上記のことから、低pHレベルの酢酸緩衝液中の高ヒスチジン濃度は、熱ストレスによって引き起こされるタンパク質凝集から抗IL6R抗体を保護し得るが、一方でフラグメントの増加を誘発する可能性があることが明らかになった。
上記の実施形態の説明は、例としてのみ与えられており、当業者によって様々な変更が行われ得ることが理解されよう。
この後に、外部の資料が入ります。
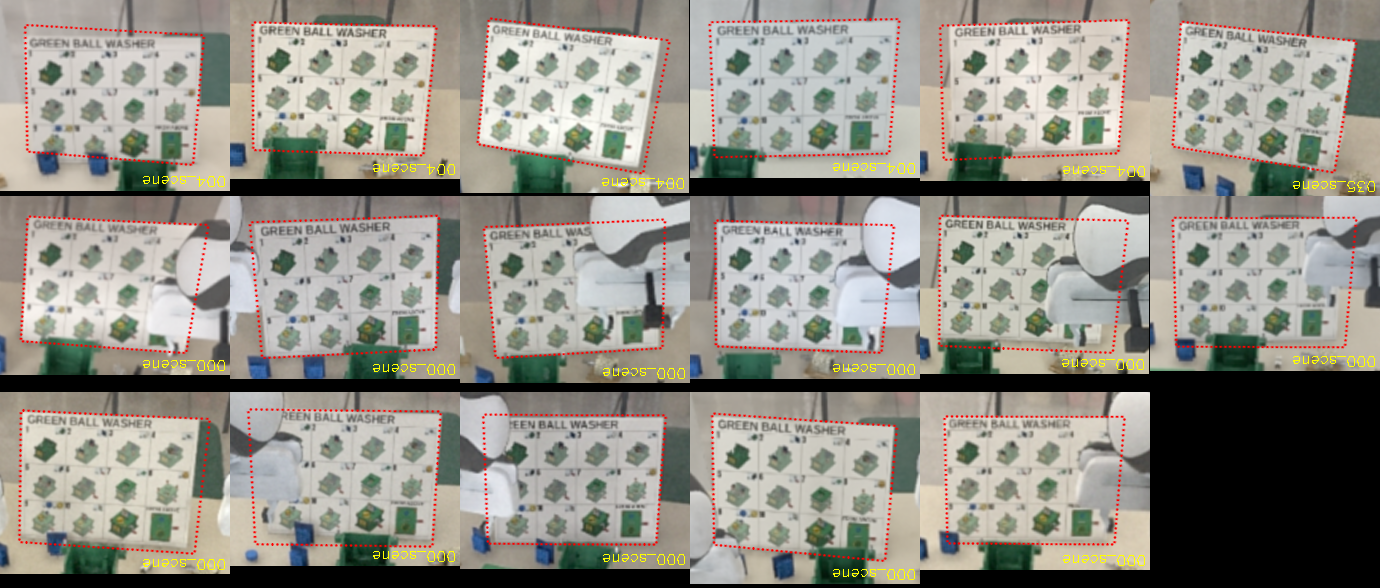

上記の明細、例、及びデータは、本発明の構造及び例示的な実施形態の使用の完全な説明を提供する。発明の様々な実施形態を、ある程度詳細に、あるいは1つ又は複数の個別の実施形態を参照して上記で説明したが、当業者は、本発明の趣旨から逸脱することなく、開示された実施形態に多数の変更を加えることができる。

Claims (11)

  1. 水性医薬製剤であって、
    インターロイキン(IL)-6の受容体に結合する抗体と、
    その抗体を安定化するヒスチジンとを含み、
    ヒスチジンは50mM~200mMの濃度で水性医薬製剤中に存在する、
    水性医薬製剤。
  2. ヒスチジンは50mM~150mMの濃度で水性医薬製剤中に存在する、請求項1に記載の水性医薬製剤。
  3. ヒスチジンは60mM~125mMの濃度で水性医薬製剤中に存在する、請求項2に記載の水性医薬製剤。
  4. 抗体はトシリズマブである、請求項1に記載の水性医薬製剤。
  5. トシリズマブは、0.1~300mg/mlの濃度で水性医薬製剤中に存在する、請求項4に記載の水性医薬製剤。
  6. トシリズマブは、180mg/mlの濃度で水性医薬製剤中に存在する、請求項5に記載の水性医薬製剤。
  7. 0.01~0.05%(w/v)の濃度で水性医薬製剤中に存在する界面活性剤をさらに含む、請求項1に記載の水性医薬製剤。
  8. 界面活性剤はポリソルベートであり、0.03%(w/v)の濃度で水性医薬製剤中に存在する、請求項7に記載の水性医薬製剤。
  9. 1mM~150mMの濃度で水性医薬製剤中に存在するアミノ酸をさらに含み、アミノ酸は、リジン、アスパラギン酸、プロリン、フェニルアラニン、アラニン、スレオニン、ロイシン、アスパラギン、グルタミン酸、グルタミン、セリン、トリプトファン、アルギニン、メチオニン、及びバリンからなる群から選択される、請求項1に記載の水性医薬製剤。
  10. 70mMのリジン、スレオニン、セリン、プロリン、バリン、又はアラニンを含む、請求項9に記載の水性医薬製剤。
  11. 5.0~6.5のpHを有する、請求項1に記載の水性医薬製剤。